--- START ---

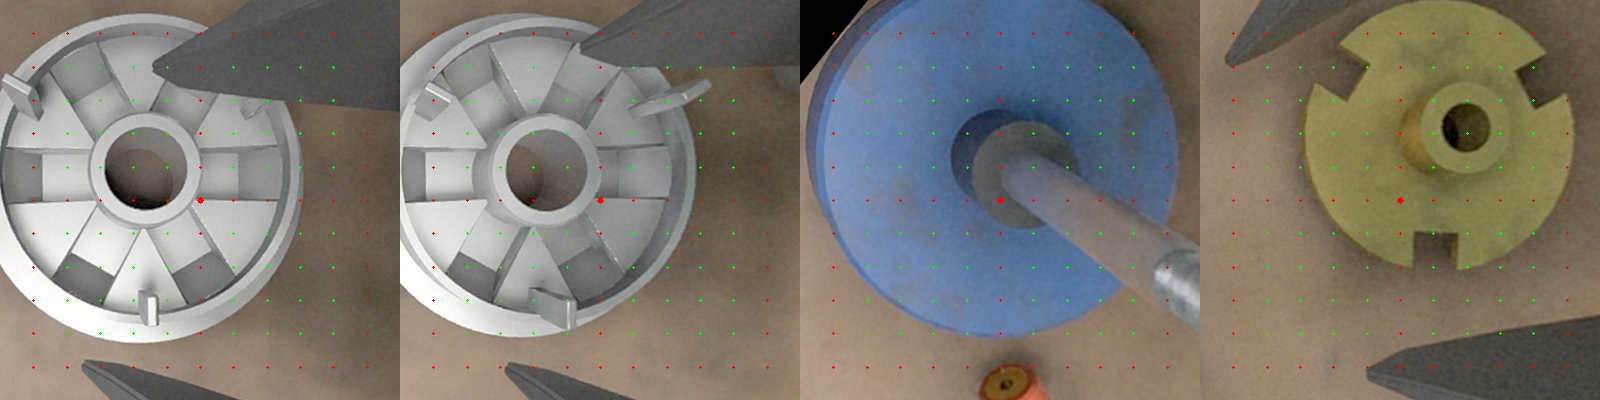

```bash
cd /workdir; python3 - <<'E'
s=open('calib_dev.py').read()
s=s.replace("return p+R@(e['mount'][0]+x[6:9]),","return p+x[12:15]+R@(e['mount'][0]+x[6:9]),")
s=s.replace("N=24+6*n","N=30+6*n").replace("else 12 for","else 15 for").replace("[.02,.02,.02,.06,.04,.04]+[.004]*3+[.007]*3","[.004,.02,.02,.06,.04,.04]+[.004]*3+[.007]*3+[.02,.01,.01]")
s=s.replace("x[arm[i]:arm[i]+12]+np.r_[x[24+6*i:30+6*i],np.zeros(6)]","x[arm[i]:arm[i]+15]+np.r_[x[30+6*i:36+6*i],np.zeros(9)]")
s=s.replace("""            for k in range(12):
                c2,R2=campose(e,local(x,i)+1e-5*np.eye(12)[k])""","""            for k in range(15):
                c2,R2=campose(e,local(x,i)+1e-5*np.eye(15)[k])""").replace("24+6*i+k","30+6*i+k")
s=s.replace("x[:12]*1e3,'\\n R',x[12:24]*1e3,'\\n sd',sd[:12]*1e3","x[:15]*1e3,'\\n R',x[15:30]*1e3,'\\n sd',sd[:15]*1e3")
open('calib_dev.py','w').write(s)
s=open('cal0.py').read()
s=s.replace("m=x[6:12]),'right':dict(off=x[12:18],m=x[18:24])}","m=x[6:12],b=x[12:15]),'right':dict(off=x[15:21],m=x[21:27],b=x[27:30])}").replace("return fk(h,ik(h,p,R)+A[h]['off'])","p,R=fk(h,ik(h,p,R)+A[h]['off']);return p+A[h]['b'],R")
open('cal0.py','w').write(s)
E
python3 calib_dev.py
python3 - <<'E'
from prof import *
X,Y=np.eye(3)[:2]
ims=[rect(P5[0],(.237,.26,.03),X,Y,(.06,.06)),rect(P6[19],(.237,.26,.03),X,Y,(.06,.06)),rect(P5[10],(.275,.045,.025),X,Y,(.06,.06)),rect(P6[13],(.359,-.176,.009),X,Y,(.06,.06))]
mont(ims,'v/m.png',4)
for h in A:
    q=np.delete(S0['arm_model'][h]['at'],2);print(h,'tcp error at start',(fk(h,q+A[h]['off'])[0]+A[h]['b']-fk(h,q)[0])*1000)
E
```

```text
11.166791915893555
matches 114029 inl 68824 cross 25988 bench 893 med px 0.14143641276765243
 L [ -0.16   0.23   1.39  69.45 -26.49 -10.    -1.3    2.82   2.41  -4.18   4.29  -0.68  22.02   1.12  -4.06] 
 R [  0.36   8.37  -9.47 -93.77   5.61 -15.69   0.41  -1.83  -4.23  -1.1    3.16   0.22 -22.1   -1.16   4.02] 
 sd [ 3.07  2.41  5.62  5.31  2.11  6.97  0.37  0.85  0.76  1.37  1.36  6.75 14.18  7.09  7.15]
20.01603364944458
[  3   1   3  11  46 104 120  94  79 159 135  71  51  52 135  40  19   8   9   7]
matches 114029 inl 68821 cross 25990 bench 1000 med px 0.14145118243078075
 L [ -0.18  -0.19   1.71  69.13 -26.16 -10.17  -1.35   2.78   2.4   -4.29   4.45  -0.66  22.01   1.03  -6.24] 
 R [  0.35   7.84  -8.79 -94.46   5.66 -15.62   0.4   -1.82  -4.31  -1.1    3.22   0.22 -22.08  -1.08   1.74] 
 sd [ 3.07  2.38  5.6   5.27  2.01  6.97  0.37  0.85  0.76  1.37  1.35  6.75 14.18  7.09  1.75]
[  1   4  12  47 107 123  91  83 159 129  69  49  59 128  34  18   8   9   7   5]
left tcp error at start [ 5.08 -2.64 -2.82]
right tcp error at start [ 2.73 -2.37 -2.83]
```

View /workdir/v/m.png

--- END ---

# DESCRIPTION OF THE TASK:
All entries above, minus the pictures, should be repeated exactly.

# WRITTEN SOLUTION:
```bash
cd /workdir; python3 - <<'E'
s=open('calib_dev.py').read()
s=s.replace("return p+R@(e['mount'][0]+x[6:9]),","return p+x[12:15]+R@(e['mount'][0]+x[6:9]),")
s=s.replace("N=24+6*n","N=30+6*n").replace("else 12 for","else 15 for").replace("[.02,.02,.02,.06,.04,.04]+[.004]*3+[.007]*3","[.004,.02,.02,.06,.04,.04]+[.004]*3+[.007]*3+[.02,.01,.01]")
s=s.replace("x[arm[i]:arm[i]+12]+np.r_[x[24+6*i:30+6*i],np.zeros(6)]","x[arm[i]:arm[i]+15]+np.r_[x[30+6*i:36+6*i],np.zeros(9)]")
s=s.replace("""            for k in range(12):
                c2,R2=campose(e,local(x,i)+1e-5*np.eye(12)[k])""","""            for k in range(15):
                c2,R2=campose(e,local(x,i)+1e-5*np.eye(15)[k])""").replace("24+6*i+k","30+6*i+k")
s=s.replace("x[:12]*1e3,'\\n R',x[12:24]*1e3,'\\n sd',sd[:12]*1e3","x[:15]*1e3,'\\n R',x[15:30]*1e3,'\\n sd',sd[:15]*1e3")
open('calib_dev.py','w').write(s)
s=open('cal0.py').read()
s=s.replace("m=x[6:12]),'right':dict(off=x[12:18],m=x[18:24])}","m=x[6:12],b=x[12:15]),'right':dict(off=x[15:21],m=x[21:27],b=x[27:30])}").replace("return fk(h,ik(h,p,R)+A[h]['off'])","p,R=fk(h,ik(h,p,R)+A[h]['off']);return p+A[h]['b'],R")
open('cal0.py','w').write(s)
E
python3 calib_dev.py
python3 - <<'E'
from prof import *
X,Y=np.eye(3)[:2]
ims=[rect(P5[0],(.237,.26,.03),X,Y,(.06,.06)),rect(P6[19],(.237,.26,.03),X,Y,(.06,.06)),rect(P5[10],(.275,.045,.025),X,Y,(.06,.06)),rect(P6[13],(.359,-.176,.009),X,Y,(.06,.06))]
mont(ims,'v/m.png',4)
for h in A:
    q=np.delete(S0['arm_model'][h]['at'],2);print(h,'tcp error at start',(fk(h,q+A[h]['off'])[0]+A[h]['b']-fk(h,q)[0])*1000)
E
```

```text
11.166791915893555
matches 114029 inl 68824 cross 25988 bench 893 med px 0.14143641276765243
 L [ -0.16   0.23   1.39  69.45 -26.49 -10.    -1.3    2.82   2.41  -4.18   4.29  -0.68  22.02   1.12  -4.06] 
 R [  0.36   8.37  -9.47 -93.77   5.61 -15.69   0.41  -1.83  -4.23  -1.1    3.16   0.22 -22.1   -1.16   4.02] 
 sd [ 3.07  2.41  5.62  5.31  2.11  6.97  0.37  0.85  0.76  1.37  1.36  6.75 14.18  7.09  7.15]
20.01603364944458
[  3   1   3  11  46 104 120  94  79 159 135  71  51  52 135  40  19   8   9   7]
matches 114029 inl 68821 cross 25990 bench 1000 med px 0.14145118243078075
 L [ -0.18  -0.19   1.71  69.13 -26.16 -10.17  -1.35   2.78   2.4   -4.29   4.45  -0.66  22.01   1.03  -6.24] 
 R [  0.35   7.84  -8.79 -94.46   5.66 -15.62   0.4   -1.82  -4.31  -1.1    3.22   0.22 -22.08  -1.08   1.74] 
 sd [ 3.07  2.38  5.6   5.27  2.01  6.97  0.37  0.85  0.76  1.37  1.35  6.75 14.18  7.09  1.75]
[  1   4  12  47 107 123  91  83 159 129  69  49  59 128  34  18   8   9   7   5]
left tcp error at start [ 5.08 -2.64 -2.82]
right tcp error at start [ 2.73 -2.37 -2.83]
```

View /workdir/v/m.png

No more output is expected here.